Воспоминания о жизни и деяниях Яшки, прозванного Орфаном. Том 1

22
18
20
22
24
26
28
30

Ксендз, которого бросили на коня, поначалу так был испуган, что даже не отзывался; потом его охватило какое-то безумие, начал кричать, ругаться, беситься, метаться. Отец ехал, содрогаясь с каждым ругательством, но неподвижный.

— Значит, выдашь меня палачам! Ты! Собственный отец… ты, что виновен так же, как и я, потому что одел меня в это облачение. Ты безжалостный палач!

Только раз задержался на коне Пеняжек и, не смея обратить на него глаза, чтобы от этого зрелища не смягчиться, ответил:

— Я выдам тебя… чтобы принёс покаяние и освободил душу, чтобы если не в этой, то в будущей жизни был спасён. Пусть тебя судят, а Бог милостив будет. Лучше жизнь отдать, чем прозябать в преступлениях без удержу. Я выдам тебя, ибо должен.

Если бы я это всё не видел собственными глазами, если бы я не был свидетелем, не поверил бы тому, так как во всей Польше считали это сначала за сказку; а когда люди убедились, что староста совершил это героическое предприятие, иначе его уважать начали.

В этом слабом человеке был всё-таки муж великого духа.

Сам староста ставил сына перед судом, а когда, рыдая и весь залитый слезами, он совершил этот поступок, не было человека, который бы с ним вместе не плакал.

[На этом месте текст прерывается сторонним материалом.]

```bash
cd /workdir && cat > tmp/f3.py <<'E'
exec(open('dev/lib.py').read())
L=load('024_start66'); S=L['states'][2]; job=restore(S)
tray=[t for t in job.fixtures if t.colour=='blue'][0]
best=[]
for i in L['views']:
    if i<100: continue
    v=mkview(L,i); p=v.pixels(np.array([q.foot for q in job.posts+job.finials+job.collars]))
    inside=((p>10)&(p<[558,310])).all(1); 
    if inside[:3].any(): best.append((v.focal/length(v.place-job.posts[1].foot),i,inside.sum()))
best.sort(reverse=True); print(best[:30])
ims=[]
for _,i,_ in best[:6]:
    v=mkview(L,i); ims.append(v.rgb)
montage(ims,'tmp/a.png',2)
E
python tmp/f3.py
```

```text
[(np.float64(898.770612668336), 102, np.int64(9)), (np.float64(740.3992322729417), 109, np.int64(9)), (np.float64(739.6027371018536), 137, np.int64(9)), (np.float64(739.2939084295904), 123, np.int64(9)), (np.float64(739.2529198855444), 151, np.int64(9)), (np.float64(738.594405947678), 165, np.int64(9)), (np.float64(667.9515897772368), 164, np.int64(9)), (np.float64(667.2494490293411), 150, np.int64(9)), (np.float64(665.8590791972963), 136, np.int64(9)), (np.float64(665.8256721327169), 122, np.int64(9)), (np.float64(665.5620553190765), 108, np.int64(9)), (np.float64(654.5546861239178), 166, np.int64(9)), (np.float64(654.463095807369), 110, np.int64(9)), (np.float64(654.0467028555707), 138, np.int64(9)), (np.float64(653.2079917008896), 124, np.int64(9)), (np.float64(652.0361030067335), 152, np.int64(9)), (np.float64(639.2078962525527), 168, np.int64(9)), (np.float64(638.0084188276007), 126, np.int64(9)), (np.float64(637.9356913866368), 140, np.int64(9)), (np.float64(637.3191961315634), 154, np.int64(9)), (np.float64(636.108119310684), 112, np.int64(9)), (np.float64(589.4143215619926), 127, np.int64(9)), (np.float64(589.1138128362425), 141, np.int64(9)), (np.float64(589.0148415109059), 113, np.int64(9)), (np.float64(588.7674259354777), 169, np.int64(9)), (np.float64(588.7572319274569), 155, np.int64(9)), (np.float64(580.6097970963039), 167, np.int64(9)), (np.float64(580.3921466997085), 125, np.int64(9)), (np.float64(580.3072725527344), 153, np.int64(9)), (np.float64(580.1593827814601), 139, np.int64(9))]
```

Архидиакон, который в дороге кричал, метался, проклинал отца и мать, потом как бы онемел. Молчал и дал с собой делать, что хотели, но никакого раскаяния не показывал.

Старый Пеняжек, опережая короля, сам потом сразу сложил с себя полномочия.

Виновника осудили ещё достаточно милосердно, его посадили в глубину башни в Илже и он оставался там три с половиной года, а потом уже и слышно о нём не было.

Мой Пеняжек потом целиком предался набожности и удалился от света, поэтому и двор свой распускал. Хотел в начале задержать меня, потому что привык, но и мне, и ему это было ни к чему.

Проведя несколько лет в этом бездействии, я желал иной жизни, и, попрощавшись со старостой, который отправил меня по-отцовски, наградив, я остался в Кракове, осматриваясь, в какую бы сторону пойти, что с собой делать. Короля в то время, как обычно, в замке не было; достойного моего приятеля Задоры, с которым я рад бы поговорить и посоветоваться, тоже.

Напросившись в каморные к знакомому купцу, Зуки, я проводил время на молитве и беседах со знакомыми. Тянуло меня к коллегам, к наукам, да и другие уговаривали, но нужно было надеть облачение и вместе с тем выбрать духовный сан, а этого я опасался.

Даже грустная история молодого Пеняжка научила меня, что легкомысленно и без призвания надеть облачение и брать на себя обязанности, с ним связанные, не годилось. Может, и воспоминание о Лухне, которое меня не оставляло, питая какой-то нелепой надеждой, воздерживало.

У меня было много знакомых и друзей среди купцов и мещан, и когда я проводил день с профессорами в коллегиях, вечером мне всегда было куда идти и где отдохнуть в весёлом обществе.

В эти времена тяжкое бремя упало на краковских мещан; это случилось по той причине, что после нескольких случаев, начиная с убийства Тенчинского, они должны были отвечать и жизнью, и имуществом; можно было подумать, что это будет ощущаться в городе, однако по сути складывалось иначе.

Город был богатый, торговый, и в новых людях недостатка не было, когда не хватало тех, что предводительствовали. Купцы наживали там на глазах большие состояния и умели их использовать.

В домах хорошего настроения и роскоши было больше, чем следовало. Приходилось законами постоянно сдерживать более богатых, чтобы не подвергались опасности от гордой шляхты, равняясь с ней. Запрещали наряды, цепи, драгоценности, узорчатую одежду, расточительство на свадьбах и крестинах, — но законы не помогали, и богатые мещане так одевались, как и шляхта не могла лучше.

Некоторые имели и кареты, и таких лошадей, что им завидовали паны, указывая пальцами, когда встречали на улицах.

В домах вечерами обычно были слышны песни и музыка, а затем, особенно в то время, и в костёлах, и в праздники любили приглашать музыкантов, и подбирали красивые голоса.